Конечно, это относилось и к Старшей бабушке. И конечно, теперь она могла заснуть. Но конечно же, не смогла. На этот раз она сдалась через полчаса. «Пожалуйста, благослови маму и Младшую бабушку, и Саломею… и можешь благословить Старшую бабушку, если захочешь».
Какая досада. Она не продвинулась ни на дюйм.
Пятнадцать минут спустя Мэриголд снова стояла на коленях.
«Пожалуйста, благослови маму и Младшую бабушку, и Саломею, и Старшую бабушку, во имя Иисуса, аминь».
Овечки запрыгали. Все быстрей, быстрей и быстрей – словно длинный белый поток – Мэриголд заснула.
В небе зажглись звёзды. Мэриголд обожала смотреть на них – хотя, когда увидела их впервые в жизни, очень испугалась. Однажды она проснулась в машине, когда дядя Клон привез их с мамой домой после визита в Южный Хармони. Она увидела над собой тьму небес и взвизгнула.
«Ой, мамочка, небо сгорело, остались только искорки».
Как все они тогда смеялись, и как ей было стыдно. Но с тех пор дядя Клон рассказал ей кое-что о звездах, и теперь она знала их имена, Бетельгейзе и Ригель, Саиф и Алнита, хотя и не умела их произносить. Ах, весна была чудесным временем, когда гавань трепетала и мерцала всеми оттенками синевы, и сад сверкал фиалками, а ночи казались звёздной паутиной.

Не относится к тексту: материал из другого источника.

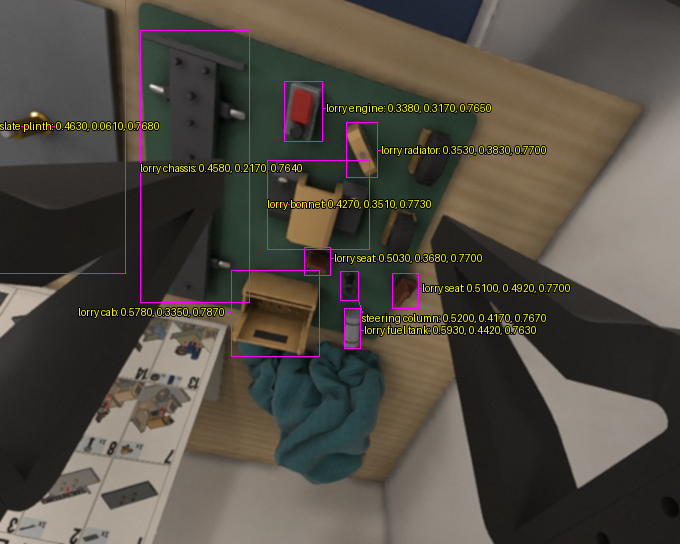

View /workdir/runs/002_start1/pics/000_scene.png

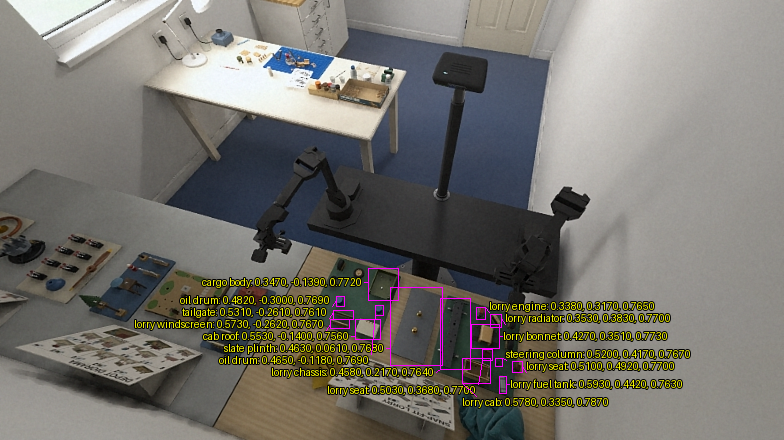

Но и другие времена года были хороши. Лето, когда на склонах краснела земляника, капли дождя в чашах диких роз были так сладки, повсюду царил слабый аромат скошенной на лужайке травы, и полная луна красиво расчерчивала тени в саду, а за гаванью огромные поля маргариток белели как снег.
Но больше всего Мэриголд любила осень. Дедушка Ветер из её любимой сказки дул в свою трубу над гаванью, блестящие чёрные вороны сидели рядами на заборах, жёлтые листья падали с осин на зелёные ворота, а по утрам в саду на траве шелковилась изморозь. По вечерам так вкусно пахло горелыми листьями, что сжигал в кострах Лазарь, а на холме на фоне тёмных сосен краснели вспаханные поля. И однажды, уснув среди тусклого скучного мира, вы просыпаетесь в чудесно-белом. Прикоснувшись в ночной темноте, зима преображала мир.
Мэриголд любила и зиму с её загадочной тишиной залитых лунным светом полей и колдовством ветреных небес. Огромные таинственные чёрные кошки пробирались через сумрачные прогалины, где тени от деревьев были прекрасней, чем сами деревья, а стога во дворе мистера Донкина походили на седых горбатых стариков. Пастбища, что зеленели и золотились в июне, становились холодно-белыми, а над снегом торчали цветы-призраки. Мэриголд всегда жалела эти мёртвые стебельки. Она хотела шепнуть им: «Весна придет».